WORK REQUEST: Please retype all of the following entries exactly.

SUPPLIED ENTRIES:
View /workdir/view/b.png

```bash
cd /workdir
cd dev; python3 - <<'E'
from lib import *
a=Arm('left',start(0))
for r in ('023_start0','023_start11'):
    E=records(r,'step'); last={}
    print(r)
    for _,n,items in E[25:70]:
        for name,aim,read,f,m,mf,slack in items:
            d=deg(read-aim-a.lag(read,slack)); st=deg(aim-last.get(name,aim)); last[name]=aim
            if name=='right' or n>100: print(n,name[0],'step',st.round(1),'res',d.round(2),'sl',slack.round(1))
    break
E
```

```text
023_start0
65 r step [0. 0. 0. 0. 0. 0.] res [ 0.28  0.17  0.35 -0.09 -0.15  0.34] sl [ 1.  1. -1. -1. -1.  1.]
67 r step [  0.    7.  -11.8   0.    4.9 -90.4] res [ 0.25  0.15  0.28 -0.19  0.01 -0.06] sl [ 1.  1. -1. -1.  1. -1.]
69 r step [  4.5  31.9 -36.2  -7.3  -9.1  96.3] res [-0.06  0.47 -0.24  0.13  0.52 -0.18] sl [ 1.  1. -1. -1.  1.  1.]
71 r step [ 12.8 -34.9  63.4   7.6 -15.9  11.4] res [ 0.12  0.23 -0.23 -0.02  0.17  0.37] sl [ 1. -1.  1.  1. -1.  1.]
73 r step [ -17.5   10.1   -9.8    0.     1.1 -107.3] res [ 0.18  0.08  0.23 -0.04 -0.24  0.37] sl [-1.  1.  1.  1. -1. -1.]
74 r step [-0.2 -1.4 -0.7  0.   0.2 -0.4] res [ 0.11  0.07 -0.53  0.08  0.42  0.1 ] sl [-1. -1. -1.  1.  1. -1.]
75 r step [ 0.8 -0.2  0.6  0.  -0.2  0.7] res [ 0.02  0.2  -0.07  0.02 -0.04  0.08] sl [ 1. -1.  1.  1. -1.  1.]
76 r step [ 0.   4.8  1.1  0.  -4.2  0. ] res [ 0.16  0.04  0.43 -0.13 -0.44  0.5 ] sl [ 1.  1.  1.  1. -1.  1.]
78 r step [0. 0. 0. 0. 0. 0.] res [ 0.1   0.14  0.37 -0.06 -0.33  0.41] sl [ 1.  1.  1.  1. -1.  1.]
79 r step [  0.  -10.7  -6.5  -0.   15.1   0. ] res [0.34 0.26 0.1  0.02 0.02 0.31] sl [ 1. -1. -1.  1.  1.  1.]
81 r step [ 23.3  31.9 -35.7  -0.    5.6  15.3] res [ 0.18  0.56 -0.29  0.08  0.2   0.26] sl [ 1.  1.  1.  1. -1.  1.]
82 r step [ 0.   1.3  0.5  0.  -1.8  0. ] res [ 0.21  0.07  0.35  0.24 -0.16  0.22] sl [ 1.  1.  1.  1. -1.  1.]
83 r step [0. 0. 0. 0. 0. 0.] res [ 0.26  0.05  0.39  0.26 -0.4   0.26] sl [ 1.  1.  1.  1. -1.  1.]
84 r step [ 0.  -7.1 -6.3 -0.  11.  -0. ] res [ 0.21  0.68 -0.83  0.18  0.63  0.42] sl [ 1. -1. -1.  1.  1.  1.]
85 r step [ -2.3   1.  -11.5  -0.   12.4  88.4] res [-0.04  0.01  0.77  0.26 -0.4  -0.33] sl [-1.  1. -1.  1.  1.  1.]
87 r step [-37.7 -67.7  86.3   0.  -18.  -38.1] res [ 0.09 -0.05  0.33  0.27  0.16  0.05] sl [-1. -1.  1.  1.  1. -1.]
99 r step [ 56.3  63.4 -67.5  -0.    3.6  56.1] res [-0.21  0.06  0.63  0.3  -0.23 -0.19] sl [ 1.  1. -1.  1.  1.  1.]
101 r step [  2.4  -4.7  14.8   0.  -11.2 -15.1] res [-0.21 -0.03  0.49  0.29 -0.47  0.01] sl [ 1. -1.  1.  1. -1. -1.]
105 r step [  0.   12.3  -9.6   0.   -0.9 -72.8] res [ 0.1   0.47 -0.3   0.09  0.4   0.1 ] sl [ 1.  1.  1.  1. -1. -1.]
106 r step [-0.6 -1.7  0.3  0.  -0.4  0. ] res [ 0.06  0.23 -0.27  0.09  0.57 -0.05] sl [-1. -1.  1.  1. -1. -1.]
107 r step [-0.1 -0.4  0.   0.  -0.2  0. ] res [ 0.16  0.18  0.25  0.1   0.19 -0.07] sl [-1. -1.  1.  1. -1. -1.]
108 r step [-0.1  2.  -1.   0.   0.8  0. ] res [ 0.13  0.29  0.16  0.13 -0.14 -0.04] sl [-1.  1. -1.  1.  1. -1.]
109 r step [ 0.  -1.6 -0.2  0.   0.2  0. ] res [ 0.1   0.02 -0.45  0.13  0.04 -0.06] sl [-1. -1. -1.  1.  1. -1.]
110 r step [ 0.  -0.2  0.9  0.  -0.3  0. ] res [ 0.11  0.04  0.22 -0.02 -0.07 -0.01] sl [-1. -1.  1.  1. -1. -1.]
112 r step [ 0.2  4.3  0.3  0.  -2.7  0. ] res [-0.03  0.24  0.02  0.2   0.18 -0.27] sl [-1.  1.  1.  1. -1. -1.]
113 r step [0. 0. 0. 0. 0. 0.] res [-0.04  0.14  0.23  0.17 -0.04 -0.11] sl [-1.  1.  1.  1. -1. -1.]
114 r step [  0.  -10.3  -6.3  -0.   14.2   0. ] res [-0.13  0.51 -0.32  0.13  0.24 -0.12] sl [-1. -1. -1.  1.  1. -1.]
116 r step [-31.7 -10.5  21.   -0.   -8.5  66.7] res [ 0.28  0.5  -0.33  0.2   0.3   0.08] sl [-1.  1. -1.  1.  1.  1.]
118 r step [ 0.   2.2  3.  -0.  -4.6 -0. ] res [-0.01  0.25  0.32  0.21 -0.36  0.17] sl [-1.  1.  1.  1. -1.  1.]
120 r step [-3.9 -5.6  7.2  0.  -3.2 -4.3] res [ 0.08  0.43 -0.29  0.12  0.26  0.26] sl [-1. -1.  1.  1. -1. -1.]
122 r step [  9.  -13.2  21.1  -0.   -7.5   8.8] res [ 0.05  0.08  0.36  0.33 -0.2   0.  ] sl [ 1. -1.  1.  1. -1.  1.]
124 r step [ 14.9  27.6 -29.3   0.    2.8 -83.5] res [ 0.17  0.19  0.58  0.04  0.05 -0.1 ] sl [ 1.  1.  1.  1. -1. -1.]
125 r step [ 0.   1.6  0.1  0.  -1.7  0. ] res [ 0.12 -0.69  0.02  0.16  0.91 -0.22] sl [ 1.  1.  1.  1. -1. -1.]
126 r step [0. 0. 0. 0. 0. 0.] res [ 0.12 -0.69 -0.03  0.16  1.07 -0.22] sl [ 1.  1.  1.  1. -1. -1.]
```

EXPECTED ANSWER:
View /workdir/view/b.png

```bash
cd /workdir
cd dev; python3 - <<'E'
from lib import *
a=Arm('left',start(0))
for r in ('023_start0','023_start11'):
    E=records(r,'step'); last={}
    print(r)
    for _,n,items in E[25:70]:
        for name,aim,read,f,m,mf,slack in items:
            d=deg(read-aim-a.lag(read,slack)); st=deg(aim-last.get(name,aim)); last[name]=aim
            if name=='right' or n>100: print(n,name[0],'step',st.round(1),'res',d.round(2),'sl',slack.round(1))
    break
E
```

```text
023_start0
65 r step [0. 0. 0. 0. 0. 0.] res [ 0.28  0.17  0.35 -0.09 -0.15  0.34] sl [ 1.  1. -1. -1. -1.  1.]
67 r step [  0.    7.  -11.8   0.    4.9 -90.4] res [ 0.25  0.15  0.28 -0.19  0.01 -0.06] sl [ 1.  1. -1. -1.  1. -1.]
69 r step [  4.5  31.9 -36.2  -7.3  -9.1  96.3] res [-0.06  0.47 -0.24  0.13  0.52 -0.18] sl [ 1.  1. -1. -1.  1.  1.]
71 r step [ 12.8 -34.9  63.4   7.6 -15.9  11.4] res [ 0.12  0.23 -0.23 -0.02  0.17  0.37] sl [ 1. -1.  1.  1. -1.  1.]
73 r step [ -17.5   10.1   -9.8    0.     1.1 -107.3] res [ 0.18  0.08  0.23 -0.04 -0.24  0.37] sl [-1.  1.  1.  1. -1. -1.]
74 r step [-0.2 -1.4 -0.7  0.   0.2 -0.4] res [ 0.11  0.07 -0.53  0.08  0.42  0.1 ] sl [-1. -1. -1.  1.  1. -1.]
75 r step [ 0.8 -0.2  0.6  0.  -0.2  0.7] res [ 0.02  0.2  -0.07  0.02 -0.04  0.08] sl [ 1. -1.  1.  1. -1.  1.]
76 r step [ 0.   4.8  1.1  0.  -4.2  0. ] res [ 0.16  0.04  0.43 -0.13 -0.44  0.5 ] sl [ 1.  1.  1.  1. -1.  1.]
78 r step [0. 0. 0. 0. 0. 0.] res [ 0.1   0.14  0.37 -0.06 -0.33  0.41] sl [ 1.  1.  1.  1. -1.  1.]
79 r step [  0.  -10.7  -6.5  -0.   15.1   0. ] res [0.34 0.26 0.1  0.02 0.02 0.31] sl [ 1. -1. -1.  1.  1.  1.]
81 r step [ 23.3  31.9 -35.7  -0.    5.6  15.3] res [ 0.18  0.56 -0.29  0.08  0.2   0.26] sl [ 1.  1.  1.  1. -1.  1.]
82 r step [ 0.   1.3  0.5  0.  -1.8  0. ] res [ 0.21  0.07  0.35  0.24 -0.16  0.22] sl [ 1.  1.  1.  1. -1.  1.]
83 r step [0. 0. 0. 0. 0. 0.] res [ 0.26  0.05  0.39  0.26 -0.4   0.26] sl [ 1.  1.  1.  1. -1.  1.]
84 r step [ 0.  -7.1 -6.3 -0.  11.  -0. ] res [ 0.21  0.68 -0.83  0.18  0.63  0.42] sl [ 1. -1. -1.  1.  1.  1.]
85 r step [ -2.3   1.  -11.5  -0.   12.4  88.4] res [-0.04  0.01  0.77  0.26 -0.4  -0.33] sl [-1.  1. -1.  1.  1.  1.]
87 r step [-37.7 -67.7  86.3   0.  -18.  -38.1] res [ 0.09 -0.05  0.33  0.27  0.16  0.05] sl [-1. -1.  1.  1.  1. -1.]
99 r step [ 56.3  63.4 -67.5  -0.    3.6  56.1] res [-0.21  0.06  0.63  0.3  -0.23 -0.19] sl [ 1.  1. -1.  1.  1.  1.]
101 r step [  2.4  -4.7  14.8   0.  -11.2 -15.1] res [-0.21 -0.03  0.49  0.29 -0.47  0.01] sl [ 1. -1.  1.  1. -1. -1.]
105 r step [  0.   12.3  -9.6   0.   -0.9 -72.8] res [ 0.1   0.47 -0.3   0.09  0.4   0.1 ] sl [ 1.  1.  1.  1. -1. -1.]
106 r step [-0.6 -1.7  0.3  0.  -0.4  0. ] res [ 0.06  0.23 -0.27  0.09  0.57 -0.05] sl [-1. -1.  1.  1. -1. -1.]
107 r step [-0.1 -0.4  0.   0.  -0.2  0. ] res [ 0.16  0.18  0.25  0.1   0.19 -0.07] sl [-1. -1.  1.  1. -1. -1.]
108 r step [-0.1  2.  -1.   0.   0.8  0. ] res [ 0.13  0.29  0.16  0.13 -0.14 -0.04] sl [-1.  1. -1.  1.  1. -1.]
109 r step [ 0.  -1.6 -0.2  0.   0.2  0. ] res [ 0.1   0.02 -0.45  0.13  0.04 -0.06] sl [-1. -1. -1.  1.  1. -1.]
110 r step [ 0.  -0.2  0.9  0.  -0.3  0. ] res [ 0.11  0.04  0.22 -0.02 -0.07 -0.01] sl [-1. -1.  1.  1. -1. -1.]
112 r step [ 0.2  4.3  0.3  0.  -2.7  0. ] res [-0.03  0.24  0.02  0.2   0.18 -0.27] sl [-1.  1.  1.  1. -1. -1.]
113 r step [0. 0. 0. 0. 0. 0.] res [-0.04  0.14  0.23  0.17 -0.04 -0.11] sl [-1.  1.  1.  1. -1. -1.]
114 r step [  0.  -10.3  -6.3  -0.   14.2   0. ] res [-0.13  0.51 -0.32  0.13  0.24 -0.12] sl [-1. -1. -1.  1.  1. -1.]
116 r step [-31.7 -10.5  21.   -0.   -8.5  66.7] res [ 0.28  0.5  -0.33  0.2   0.3   0.08] sl [-1.  1. -1.  1.  1.  1.]
118 r step [ 0.   2.2  3.  -0.  -4.6 -0. ] res [-0.01  0.25  0.32  0.21 -0.36  0.17] sl [-1.  1.  1.  1. -1.  1.]
120 r step [-3.9 -5.6  7.2  0.  -3.2 -4.3] res [ 0.08  0.43 -0.29  0.12  0.26  0.26] sl [-1. -1.  1.  1. -1. -1.]
122 r step [  9.  -13.2  21.1  -0.   -7.5   8.8] res [ 0.05  0.08  0.36  0.33 -0.2   0.  ] sl [ 1. -1.  1.  1. -1.  1.]
124 r step [ 14.9  27.6 -29.3   0.    2.8 -83.5] res [ 0.17  0.19  0.58  0.04  0.05 -0.1 ] sl [ 1.  1.  1.  1. -1. -1.]
125 r step [ 0.   1.6  0.1  0.  -1.7  0. ] res [ 0.12 -0.69  0.02  0.16  0.91 -0.22] sl [ 1.  1.  1.  1. -1. -1.]
126 r step [0. 0. 0. 0. 0. 0.] res [ 0.12 -0.69 -0.03  0.16  1.07 -0.22] sl [ 1.  1.  1.  1. -1. -1.]
```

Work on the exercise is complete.